I remember my first night volunteering in the open house, knowing we needed to make people welcome, but tied up in knots of anxiety about simply starting a conversation. And then one of the men – a man I would have unconsciously avoided on the street; a man whose appearance represented almost everything I feared though I wouldn’t have admitted it: hunger, poverty, exclusion, misfortune – one man greeted me warmly and invited me to sit down at his table.

I “belonged” in that church hall; I had authority of a sort, the privilege of race and economic security, the identity of a member of the congregation, and he – a stranger to that place – welcomed me, gracefully and generously, and made me at home in the Body of Christ that evening.

Abide in me, says Jesus, as I abide in you. Just as the branch cannot bear fruit by itself unless it abides in the vine, neither can you, unless you abide in me.
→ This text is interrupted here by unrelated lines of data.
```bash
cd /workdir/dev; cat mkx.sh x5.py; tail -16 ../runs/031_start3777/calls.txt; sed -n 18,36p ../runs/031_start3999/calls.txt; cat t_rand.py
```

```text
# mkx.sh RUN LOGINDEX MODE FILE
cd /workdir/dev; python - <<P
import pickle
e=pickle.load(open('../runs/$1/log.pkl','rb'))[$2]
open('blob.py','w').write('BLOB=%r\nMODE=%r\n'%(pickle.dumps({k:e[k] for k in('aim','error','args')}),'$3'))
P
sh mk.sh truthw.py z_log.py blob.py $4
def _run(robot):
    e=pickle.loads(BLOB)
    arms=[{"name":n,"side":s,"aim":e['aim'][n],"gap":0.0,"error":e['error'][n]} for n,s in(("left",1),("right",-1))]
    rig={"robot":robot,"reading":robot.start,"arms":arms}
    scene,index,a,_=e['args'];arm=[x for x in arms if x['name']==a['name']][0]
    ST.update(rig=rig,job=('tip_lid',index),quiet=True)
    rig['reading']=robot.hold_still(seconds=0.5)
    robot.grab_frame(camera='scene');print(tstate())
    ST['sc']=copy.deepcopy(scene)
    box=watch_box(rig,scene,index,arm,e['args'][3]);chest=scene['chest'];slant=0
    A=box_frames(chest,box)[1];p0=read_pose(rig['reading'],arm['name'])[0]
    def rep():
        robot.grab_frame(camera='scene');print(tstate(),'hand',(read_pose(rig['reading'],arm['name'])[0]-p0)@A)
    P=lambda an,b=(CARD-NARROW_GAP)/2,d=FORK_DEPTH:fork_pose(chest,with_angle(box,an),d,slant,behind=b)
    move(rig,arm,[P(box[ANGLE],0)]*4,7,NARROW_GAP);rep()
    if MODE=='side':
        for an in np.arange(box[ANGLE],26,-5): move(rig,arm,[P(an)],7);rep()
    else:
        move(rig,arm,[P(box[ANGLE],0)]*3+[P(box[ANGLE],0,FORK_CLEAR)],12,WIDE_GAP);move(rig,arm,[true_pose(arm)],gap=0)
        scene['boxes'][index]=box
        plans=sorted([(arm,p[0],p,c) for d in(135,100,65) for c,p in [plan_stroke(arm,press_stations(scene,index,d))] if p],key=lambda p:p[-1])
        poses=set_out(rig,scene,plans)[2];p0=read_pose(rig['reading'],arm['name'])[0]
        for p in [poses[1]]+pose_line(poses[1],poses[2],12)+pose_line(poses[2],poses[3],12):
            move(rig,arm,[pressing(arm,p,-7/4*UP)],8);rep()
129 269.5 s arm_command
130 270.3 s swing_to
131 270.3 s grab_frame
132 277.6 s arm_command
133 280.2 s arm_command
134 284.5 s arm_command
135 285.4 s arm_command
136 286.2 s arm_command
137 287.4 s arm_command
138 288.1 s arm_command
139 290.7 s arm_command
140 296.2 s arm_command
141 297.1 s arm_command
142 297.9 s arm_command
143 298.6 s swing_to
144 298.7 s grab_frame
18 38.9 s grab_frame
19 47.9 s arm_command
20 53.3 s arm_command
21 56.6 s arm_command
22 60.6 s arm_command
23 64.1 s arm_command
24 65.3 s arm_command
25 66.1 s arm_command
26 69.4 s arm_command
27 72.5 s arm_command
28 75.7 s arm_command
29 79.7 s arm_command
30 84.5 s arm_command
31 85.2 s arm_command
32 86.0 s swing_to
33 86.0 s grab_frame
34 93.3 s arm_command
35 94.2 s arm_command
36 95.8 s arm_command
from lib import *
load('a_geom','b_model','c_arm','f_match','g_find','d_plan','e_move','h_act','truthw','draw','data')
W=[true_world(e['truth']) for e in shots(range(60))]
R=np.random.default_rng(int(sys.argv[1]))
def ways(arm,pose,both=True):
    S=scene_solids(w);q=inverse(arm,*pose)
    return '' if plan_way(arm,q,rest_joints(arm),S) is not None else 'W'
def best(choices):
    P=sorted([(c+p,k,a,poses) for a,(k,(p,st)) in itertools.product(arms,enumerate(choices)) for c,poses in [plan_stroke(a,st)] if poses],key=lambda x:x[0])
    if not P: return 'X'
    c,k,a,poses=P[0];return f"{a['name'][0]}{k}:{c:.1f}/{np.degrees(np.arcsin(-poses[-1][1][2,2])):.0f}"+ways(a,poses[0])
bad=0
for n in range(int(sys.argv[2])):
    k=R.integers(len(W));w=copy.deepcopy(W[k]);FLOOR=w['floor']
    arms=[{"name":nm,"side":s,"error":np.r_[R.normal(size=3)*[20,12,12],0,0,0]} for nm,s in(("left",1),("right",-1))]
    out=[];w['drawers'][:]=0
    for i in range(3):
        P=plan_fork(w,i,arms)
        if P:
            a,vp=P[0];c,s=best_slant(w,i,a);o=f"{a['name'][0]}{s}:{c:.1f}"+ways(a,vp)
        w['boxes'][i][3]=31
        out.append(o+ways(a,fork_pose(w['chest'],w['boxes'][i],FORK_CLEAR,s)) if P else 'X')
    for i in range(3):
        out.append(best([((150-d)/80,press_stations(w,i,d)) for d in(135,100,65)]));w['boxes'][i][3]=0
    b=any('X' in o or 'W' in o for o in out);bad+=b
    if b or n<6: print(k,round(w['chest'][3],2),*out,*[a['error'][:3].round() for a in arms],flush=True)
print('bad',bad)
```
None of us bear fruit by our own birth, or privilege, or merit. None of us make converts, show God’s hospitality, increase the people of God (grow the church), or create life by ourselves, any more than either that eunuch from Ethopia or Philip the apostle bore fruit by themselves. But Jesus, abiding in us, as we abide in him, makes any of us fruitful, makes us bear much fruit, in spite of obstacles; sometimes, in spite of ourselves.

We can help, of course. Jesus invites us to help. Not by a flurry of effort to increase our productivity, but by abiding in him, placing our hearts and selves into Christ, not occasionally when we think of it, but constantly; always.

Abiding in Jesus takes practice, of course. The study of scripture helps us, as it helped that Ethiopian. Openness to the leading of the Spirit helps us, as it helped Philip on the Gaza road. Prayer never hurts. That’s how we practice abiding in Jesus.

And when we abide in Jesus, Jesus, abiding in us, crosses all the barriers of fear and privilege and even death, to bear much fruit, with us and in us, to the glory of God.